Наваждение
Шрифт:
Мы жили хорошо, родственно, лишь изредка возникало у меня ощущение, что она как бы ускользает от меня. Не уходит, не прячется, а именно ускользает, не дается. Она страдала мигренями, когда прихватывало — ложилась, выключала свет, даже тихо работавшего телевизора не выносила. Иногда, особенно в первое время, мне казалось, что не столько она болью мается, сколько хочет почему-то отгородиться от меня. И — пунктик мой — связывал это с Севкой. Он сделался проклятием моей, моей с Верой жизни, каждую шероховатость в наших с ней отношениях я прежде всего приписывал Севке.
Его
Два ведра на коромысле любви — ревность и верность. Оба слова, кстати, составляют одни и те же буквы — утеха для словесных вывертов в духе Андрея Вознесенского. Я не ревновал Веру к Севке. Это было нечто другое, но уж никак не менее мучительное, чем проказа-ревность. Иногда мне казалось, что лучше бы знать — пусть даже самое худшее, самое невыносимое, — чем терзаться неведением, подозрениями. Не думаю, что для обманутого мужа существуют какие-либо градации любовников жены — более достойный, менее достойный. Но подозревать, что к Вере может иметь отношение такое ничтожество, как Севка Сидоров, — тяжеленный крест.

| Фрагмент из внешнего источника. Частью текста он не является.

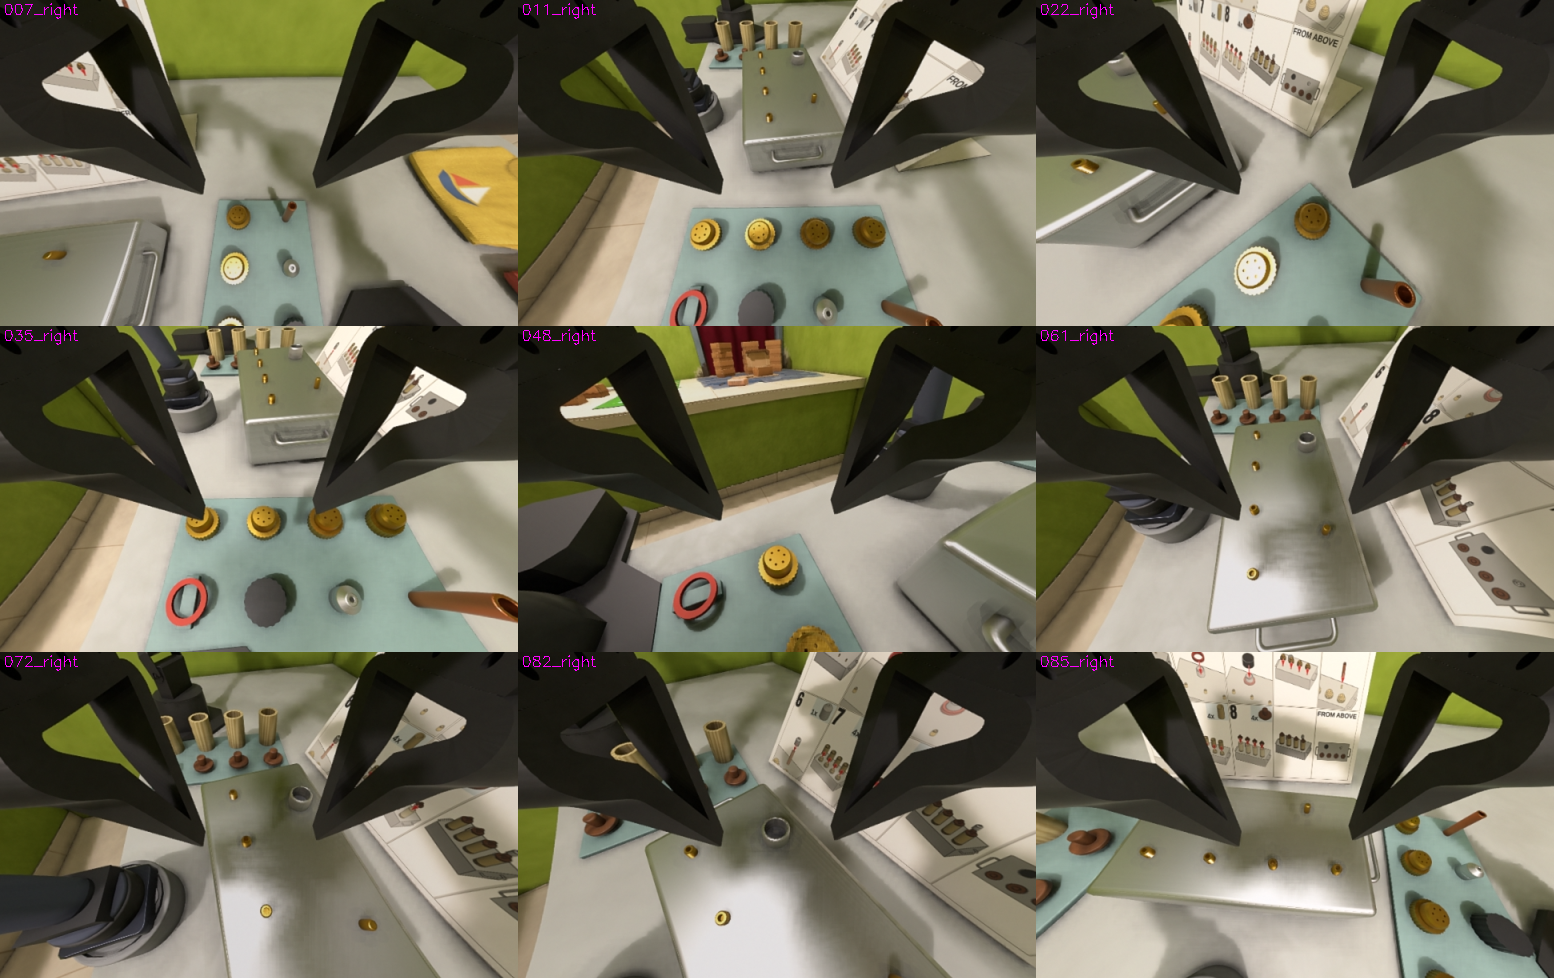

Вера человек эмоциональный, однако надо отдать ей должное — умеет владеть собой. Считанные разы доводилось мне видеть ее вспыхнувшей, ослабившей контроль за своими словами или действиями. Когда случилось это последний раз, помню с точностью до минуты, не только день и час. Я сам был настолько разъярен, что все, не касавшееся Платоши и Севки, перестало для меня существовать, но не смог не заметить, как преобразилось Верино лицо. Оно вдруг стало совершенно белым. Все люди делятся на ваготоников и симпатотоников, в зависимости от этого бледнеют они или краснеют, разволновавшись. Вера органически не могла побледнеть, это противоречило незыблемым постулатам физиологии, но, слушая меня, сделалась полотняно-белой, ни кровинки в лице не осталось…
Вряд ли я выглядел лучше, хотя времени, чтобы прийти немного в себя, миновало достаточно — пока отвел Платошу, пока вернулся домой…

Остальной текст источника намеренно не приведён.